Metaprogramming, routing 'rev' to 'prim'


#1

Hi -

I have a question regarding metaprogramming.
How to re-create the problem:

If you run git clone -b feature/issue-758-add-dot-product-coviariance-function on my fork, you can clone the branch and run as is… I changed the compiler to g++ in make/default_compiler_options i.e. CC = g++

running ./runTests.py test/unit/math/prim/mat/fun/gp_dot_prod_cov_test.cpp will work fine, as prim is implemented fine.

running ./runTests.py test/unit/math/prim/mat/fun/gp_dot_prod_cov_test.cpp will work fine initially, but there are only two dummy tests that make sure the proper function is being called. if you uncomment line 46 you will see the “routing” issue in the form of a compiler error.

This function call is calling the wrong implementation in ‘prim’
The rev functions need to have two separate versions (following the datatypes @syclik added for gp_cov_exp_quad.hpp):
( c++ -> stan )

  1. calls prim with dot_product.hpp (for std::vector<Eigen::Matrix<stan::math::var, -1, 1> > -> row_vector[N])
  2. calls prim without dot_product.hpp (for std::vector<stan::math::var> -> real x[N])

Currently, both rev versions are both calling the prim version that uses dot_product.hpp (template <typename T_x, typename T_sigma>). This is probably because one of the gp_dot_prod_cov.hpp is not templated.
So the question is this how do I use metaprogamming, either a template, or enable_if, to make sure that rev is calling the correct prim? I have tried various enable_if statements and different templates.

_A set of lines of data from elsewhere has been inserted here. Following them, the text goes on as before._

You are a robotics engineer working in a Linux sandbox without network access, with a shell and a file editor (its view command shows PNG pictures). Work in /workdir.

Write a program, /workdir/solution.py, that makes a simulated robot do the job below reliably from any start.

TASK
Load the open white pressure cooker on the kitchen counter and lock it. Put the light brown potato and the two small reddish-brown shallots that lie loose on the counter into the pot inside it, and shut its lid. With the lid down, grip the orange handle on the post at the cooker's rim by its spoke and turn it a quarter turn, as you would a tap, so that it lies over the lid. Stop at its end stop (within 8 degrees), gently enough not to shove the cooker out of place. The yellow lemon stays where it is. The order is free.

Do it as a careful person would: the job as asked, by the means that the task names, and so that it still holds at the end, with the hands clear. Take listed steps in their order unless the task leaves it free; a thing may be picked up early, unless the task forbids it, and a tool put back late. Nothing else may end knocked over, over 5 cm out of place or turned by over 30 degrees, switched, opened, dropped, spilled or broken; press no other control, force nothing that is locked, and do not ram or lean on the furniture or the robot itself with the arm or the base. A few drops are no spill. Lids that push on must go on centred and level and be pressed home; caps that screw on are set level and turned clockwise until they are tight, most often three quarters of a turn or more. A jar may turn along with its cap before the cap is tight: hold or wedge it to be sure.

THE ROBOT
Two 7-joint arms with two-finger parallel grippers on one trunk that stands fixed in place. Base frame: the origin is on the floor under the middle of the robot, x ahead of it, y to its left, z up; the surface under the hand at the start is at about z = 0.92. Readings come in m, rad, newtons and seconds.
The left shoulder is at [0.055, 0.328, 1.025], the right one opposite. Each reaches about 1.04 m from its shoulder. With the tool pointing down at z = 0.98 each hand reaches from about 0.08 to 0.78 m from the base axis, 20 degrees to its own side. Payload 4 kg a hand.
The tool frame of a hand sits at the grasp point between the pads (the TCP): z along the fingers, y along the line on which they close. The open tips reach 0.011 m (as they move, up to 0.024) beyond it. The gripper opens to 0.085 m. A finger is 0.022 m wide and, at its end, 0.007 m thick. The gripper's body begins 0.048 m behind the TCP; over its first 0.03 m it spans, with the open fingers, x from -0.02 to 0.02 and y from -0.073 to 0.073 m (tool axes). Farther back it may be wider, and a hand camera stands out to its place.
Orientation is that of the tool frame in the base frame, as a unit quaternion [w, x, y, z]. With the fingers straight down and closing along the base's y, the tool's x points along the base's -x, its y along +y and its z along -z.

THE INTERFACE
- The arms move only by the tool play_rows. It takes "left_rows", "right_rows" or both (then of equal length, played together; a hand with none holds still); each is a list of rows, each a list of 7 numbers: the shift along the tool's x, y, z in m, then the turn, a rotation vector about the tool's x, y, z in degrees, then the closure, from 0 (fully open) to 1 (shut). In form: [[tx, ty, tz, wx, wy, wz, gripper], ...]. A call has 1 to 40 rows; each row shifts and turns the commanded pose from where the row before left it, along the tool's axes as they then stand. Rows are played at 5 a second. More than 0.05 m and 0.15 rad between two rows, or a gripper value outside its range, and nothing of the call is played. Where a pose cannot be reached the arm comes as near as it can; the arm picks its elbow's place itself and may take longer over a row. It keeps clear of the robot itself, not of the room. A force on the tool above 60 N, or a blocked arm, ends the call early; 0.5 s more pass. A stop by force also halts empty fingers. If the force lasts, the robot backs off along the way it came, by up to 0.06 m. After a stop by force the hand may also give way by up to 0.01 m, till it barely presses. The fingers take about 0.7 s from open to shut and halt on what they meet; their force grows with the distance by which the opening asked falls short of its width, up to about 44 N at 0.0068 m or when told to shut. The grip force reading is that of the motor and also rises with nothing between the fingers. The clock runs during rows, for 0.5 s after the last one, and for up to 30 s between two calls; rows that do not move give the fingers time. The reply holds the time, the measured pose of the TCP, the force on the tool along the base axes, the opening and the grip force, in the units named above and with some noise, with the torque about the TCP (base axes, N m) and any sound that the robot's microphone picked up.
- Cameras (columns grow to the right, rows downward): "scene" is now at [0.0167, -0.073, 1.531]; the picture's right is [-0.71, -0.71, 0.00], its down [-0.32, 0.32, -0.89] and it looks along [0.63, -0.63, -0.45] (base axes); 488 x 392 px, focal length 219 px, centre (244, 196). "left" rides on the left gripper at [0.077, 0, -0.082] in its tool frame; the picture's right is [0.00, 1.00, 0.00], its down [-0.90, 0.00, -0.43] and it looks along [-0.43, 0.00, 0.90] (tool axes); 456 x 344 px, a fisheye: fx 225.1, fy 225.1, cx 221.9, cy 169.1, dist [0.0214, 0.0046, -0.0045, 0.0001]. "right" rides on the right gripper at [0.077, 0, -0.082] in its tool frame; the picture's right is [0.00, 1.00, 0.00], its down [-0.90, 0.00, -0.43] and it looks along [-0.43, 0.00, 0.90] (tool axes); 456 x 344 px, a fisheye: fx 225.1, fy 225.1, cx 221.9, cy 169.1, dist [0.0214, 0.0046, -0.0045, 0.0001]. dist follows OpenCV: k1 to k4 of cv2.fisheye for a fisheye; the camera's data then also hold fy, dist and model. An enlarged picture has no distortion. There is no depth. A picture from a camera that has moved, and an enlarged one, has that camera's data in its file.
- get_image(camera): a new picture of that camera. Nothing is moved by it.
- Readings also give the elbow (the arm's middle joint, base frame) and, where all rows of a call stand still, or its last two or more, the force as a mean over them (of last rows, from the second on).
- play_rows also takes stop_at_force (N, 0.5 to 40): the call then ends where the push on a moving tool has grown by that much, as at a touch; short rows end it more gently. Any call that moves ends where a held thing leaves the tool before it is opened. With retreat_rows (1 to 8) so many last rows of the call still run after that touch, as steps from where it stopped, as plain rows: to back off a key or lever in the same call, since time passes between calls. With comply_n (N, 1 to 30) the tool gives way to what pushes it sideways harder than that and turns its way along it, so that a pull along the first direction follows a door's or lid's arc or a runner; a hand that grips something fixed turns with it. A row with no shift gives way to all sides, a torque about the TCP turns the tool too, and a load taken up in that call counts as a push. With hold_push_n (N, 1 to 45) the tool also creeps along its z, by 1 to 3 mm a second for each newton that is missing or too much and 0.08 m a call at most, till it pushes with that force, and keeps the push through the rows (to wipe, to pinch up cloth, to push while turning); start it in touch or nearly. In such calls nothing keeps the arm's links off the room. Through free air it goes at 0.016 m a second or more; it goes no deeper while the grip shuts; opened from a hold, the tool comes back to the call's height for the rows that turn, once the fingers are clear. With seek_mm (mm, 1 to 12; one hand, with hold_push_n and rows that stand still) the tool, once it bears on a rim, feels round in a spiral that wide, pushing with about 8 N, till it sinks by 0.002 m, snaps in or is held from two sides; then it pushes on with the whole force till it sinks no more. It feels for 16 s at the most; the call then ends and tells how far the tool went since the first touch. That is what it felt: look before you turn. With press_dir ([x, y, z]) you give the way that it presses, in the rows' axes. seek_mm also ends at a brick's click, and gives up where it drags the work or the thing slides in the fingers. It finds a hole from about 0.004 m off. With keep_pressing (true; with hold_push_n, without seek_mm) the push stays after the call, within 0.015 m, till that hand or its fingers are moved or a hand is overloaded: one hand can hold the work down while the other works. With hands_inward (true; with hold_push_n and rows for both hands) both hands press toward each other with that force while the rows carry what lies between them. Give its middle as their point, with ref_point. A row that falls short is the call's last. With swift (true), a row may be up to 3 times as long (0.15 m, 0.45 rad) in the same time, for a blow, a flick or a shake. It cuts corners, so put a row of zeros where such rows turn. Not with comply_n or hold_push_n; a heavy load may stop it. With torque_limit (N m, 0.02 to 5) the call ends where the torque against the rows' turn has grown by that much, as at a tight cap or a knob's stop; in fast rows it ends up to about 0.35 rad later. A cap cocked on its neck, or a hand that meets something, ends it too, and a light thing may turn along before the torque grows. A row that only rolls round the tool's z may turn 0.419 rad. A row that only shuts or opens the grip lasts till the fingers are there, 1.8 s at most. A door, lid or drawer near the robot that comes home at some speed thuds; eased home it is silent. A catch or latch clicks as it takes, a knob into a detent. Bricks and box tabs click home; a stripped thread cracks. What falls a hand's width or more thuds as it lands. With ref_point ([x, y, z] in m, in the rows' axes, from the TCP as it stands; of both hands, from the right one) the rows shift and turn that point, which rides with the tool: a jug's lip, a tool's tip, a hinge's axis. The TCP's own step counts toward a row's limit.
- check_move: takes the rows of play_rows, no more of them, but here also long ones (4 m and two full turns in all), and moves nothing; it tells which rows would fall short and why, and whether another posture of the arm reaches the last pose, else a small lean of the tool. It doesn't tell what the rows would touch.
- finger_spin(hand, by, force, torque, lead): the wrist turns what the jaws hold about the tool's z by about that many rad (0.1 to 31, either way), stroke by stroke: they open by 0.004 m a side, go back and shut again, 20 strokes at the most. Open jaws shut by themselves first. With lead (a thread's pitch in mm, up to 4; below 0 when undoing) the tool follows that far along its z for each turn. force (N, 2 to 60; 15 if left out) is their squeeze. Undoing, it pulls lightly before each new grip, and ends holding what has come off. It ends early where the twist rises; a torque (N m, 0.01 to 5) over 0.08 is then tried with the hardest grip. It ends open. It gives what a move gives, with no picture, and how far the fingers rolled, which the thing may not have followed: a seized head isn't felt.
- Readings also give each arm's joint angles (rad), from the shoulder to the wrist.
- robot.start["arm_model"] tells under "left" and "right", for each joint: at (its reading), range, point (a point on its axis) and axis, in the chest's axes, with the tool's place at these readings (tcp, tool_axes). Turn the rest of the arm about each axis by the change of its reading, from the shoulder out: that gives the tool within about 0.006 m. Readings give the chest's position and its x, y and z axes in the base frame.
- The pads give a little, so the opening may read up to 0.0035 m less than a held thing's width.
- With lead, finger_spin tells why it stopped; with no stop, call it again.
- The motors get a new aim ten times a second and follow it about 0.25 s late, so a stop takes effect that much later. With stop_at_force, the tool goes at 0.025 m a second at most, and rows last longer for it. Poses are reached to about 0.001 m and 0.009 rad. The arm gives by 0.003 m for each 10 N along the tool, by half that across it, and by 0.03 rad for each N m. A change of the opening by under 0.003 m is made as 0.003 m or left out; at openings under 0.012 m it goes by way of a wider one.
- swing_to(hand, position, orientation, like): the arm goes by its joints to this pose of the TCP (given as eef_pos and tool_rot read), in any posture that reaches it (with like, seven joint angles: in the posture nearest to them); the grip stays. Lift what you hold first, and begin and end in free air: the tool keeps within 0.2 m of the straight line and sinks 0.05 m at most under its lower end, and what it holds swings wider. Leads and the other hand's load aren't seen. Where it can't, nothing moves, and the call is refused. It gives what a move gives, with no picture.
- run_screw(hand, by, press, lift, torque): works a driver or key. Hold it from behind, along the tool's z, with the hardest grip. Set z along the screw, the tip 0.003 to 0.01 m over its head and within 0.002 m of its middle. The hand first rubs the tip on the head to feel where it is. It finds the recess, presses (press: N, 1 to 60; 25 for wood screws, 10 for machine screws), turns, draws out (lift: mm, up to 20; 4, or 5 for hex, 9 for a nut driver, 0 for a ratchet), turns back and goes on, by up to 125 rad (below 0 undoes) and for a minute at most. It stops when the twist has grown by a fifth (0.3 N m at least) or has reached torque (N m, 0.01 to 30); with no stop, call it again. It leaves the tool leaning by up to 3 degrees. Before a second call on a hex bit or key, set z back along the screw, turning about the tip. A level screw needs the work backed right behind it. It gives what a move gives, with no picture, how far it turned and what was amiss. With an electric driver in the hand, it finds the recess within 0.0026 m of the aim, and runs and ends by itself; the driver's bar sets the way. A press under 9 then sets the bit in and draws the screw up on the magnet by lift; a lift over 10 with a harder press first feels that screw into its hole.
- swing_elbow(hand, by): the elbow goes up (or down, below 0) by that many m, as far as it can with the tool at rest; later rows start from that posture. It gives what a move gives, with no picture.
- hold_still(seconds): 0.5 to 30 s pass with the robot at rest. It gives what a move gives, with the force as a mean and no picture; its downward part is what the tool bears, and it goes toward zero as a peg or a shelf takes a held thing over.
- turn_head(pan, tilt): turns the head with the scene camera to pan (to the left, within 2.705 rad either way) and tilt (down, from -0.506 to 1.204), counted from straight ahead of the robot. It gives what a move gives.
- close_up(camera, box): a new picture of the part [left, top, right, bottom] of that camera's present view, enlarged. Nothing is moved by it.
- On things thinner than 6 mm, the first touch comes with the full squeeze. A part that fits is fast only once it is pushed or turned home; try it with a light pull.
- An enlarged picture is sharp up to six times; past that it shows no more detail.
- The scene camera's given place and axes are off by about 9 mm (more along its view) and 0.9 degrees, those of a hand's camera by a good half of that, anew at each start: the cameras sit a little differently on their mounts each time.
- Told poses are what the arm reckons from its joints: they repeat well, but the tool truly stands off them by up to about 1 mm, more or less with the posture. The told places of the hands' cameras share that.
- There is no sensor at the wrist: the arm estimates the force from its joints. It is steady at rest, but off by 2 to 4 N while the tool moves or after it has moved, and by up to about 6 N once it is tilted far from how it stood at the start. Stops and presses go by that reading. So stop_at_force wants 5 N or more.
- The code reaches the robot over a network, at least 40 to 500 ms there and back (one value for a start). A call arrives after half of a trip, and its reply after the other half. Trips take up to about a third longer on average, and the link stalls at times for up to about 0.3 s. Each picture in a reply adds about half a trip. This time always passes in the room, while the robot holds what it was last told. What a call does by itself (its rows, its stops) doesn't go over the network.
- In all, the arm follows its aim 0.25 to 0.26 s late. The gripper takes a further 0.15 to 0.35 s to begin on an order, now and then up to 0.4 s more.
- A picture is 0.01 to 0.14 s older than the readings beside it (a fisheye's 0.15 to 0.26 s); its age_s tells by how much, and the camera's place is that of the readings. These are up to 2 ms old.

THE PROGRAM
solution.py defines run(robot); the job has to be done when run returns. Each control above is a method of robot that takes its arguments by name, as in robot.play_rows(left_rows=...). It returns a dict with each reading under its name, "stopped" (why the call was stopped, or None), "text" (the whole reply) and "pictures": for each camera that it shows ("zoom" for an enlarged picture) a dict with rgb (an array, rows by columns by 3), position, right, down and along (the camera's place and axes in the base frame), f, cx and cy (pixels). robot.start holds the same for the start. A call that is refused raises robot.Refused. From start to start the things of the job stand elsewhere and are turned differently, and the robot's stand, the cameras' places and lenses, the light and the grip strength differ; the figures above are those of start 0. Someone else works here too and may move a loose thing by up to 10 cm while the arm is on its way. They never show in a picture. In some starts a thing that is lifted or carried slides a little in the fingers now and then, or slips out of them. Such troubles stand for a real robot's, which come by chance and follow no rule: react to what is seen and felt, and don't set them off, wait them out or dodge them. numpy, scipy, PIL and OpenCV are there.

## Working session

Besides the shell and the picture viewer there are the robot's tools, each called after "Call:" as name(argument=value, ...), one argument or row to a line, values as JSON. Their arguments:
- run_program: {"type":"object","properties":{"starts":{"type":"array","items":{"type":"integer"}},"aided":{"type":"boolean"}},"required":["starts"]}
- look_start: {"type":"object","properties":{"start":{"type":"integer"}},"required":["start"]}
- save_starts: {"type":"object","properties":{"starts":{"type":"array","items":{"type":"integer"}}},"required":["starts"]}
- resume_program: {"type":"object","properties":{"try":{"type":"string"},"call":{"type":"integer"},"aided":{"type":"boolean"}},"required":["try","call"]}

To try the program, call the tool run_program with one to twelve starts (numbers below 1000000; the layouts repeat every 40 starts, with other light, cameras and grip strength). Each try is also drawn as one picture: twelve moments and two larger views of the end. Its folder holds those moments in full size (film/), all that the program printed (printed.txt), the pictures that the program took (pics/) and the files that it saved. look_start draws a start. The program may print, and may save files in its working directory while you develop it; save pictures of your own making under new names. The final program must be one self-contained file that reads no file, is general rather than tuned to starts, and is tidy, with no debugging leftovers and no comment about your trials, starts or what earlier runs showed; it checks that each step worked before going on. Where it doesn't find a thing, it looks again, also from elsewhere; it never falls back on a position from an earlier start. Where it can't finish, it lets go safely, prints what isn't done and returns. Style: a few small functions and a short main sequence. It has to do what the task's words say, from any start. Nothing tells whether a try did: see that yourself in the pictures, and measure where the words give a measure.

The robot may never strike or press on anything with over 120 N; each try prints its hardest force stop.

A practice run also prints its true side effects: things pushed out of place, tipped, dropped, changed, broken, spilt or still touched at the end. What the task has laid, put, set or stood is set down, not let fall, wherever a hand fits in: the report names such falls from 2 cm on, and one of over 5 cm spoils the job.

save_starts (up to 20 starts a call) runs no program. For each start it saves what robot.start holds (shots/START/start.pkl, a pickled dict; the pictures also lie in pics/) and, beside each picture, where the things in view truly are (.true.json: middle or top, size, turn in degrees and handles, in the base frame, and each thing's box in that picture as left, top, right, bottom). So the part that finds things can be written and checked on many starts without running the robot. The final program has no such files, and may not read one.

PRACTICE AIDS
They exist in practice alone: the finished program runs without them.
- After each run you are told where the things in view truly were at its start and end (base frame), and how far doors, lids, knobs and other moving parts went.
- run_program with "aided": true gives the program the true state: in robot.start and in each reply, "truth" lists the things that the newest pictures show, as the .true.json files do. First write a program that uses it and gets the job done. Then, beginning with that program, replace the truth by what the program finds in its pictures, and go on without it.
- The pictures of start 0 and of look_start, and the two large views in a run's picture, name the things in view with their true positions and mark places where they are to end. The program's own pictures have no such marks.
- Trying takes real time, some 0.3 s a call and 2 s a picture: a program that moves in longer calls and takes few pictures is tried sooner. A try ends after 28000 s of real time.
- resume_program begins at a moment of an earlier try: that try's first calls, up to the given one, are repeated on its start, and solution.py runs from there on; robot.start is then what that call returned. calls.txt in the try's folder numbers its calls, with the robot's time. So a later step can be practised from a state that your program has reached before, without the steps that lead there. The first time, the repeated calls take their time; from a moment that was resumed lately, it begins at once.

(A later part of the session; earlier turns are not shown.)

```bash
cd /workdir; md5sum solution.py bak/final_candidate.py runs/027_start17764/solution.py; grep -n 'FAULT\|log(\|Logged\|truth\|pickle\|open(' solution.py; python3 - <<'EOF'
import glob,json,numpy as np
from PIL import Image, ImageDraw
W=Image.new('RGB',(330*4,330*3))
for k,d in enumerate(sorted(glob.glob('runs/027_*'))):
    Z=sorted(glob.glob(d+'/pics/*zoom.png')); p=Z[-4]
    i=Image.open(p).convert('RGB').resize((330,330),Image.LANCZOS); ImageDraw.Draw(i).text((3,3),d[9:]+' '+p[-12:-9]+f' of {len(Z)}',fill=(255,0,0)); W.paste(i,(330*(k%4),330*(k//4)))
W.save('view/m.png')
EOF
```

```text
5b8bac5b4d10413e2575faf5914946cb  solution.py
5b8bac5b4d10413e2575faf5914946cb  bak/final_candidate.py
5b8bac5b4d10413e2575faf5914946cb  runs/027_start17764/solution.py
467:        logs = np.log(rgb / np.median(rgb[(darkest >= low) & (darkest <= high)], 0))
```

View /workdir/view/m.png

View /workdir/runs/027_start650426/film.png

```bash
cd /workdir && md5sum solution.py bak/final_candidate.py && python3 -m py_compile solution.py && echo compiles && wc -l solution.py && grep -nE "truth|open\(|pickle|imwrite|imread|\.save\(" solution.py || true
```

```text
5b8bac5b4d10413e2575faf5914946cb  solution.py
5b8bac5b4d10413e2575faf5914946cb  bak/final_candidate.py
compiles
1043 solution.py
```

As one attempt to remedy the problem, I tried the templating strategy in dot_product.cpp. Why do dot_product.cpp tests not compile with the template <int R1, ...> etc arguments?


#2

Sorry this didn’t get answered sooner. You can use disable_if to turn off an instantiation if you can write a template expression to catch the types you want to turn off.

But you want to figure out why it’s not instantiating the one you think it should. In general, C++ considers all the base template definitions with matching names (ones that aren’t template specializations), and chooses the most specific one to match the call. Then it takes the most specific specialization available for that base template. If either of these steps results in ambiguity, compilation fails. So the only way you get the wrong version is if the right one hasn’t been included or if the wrong one’s more specific.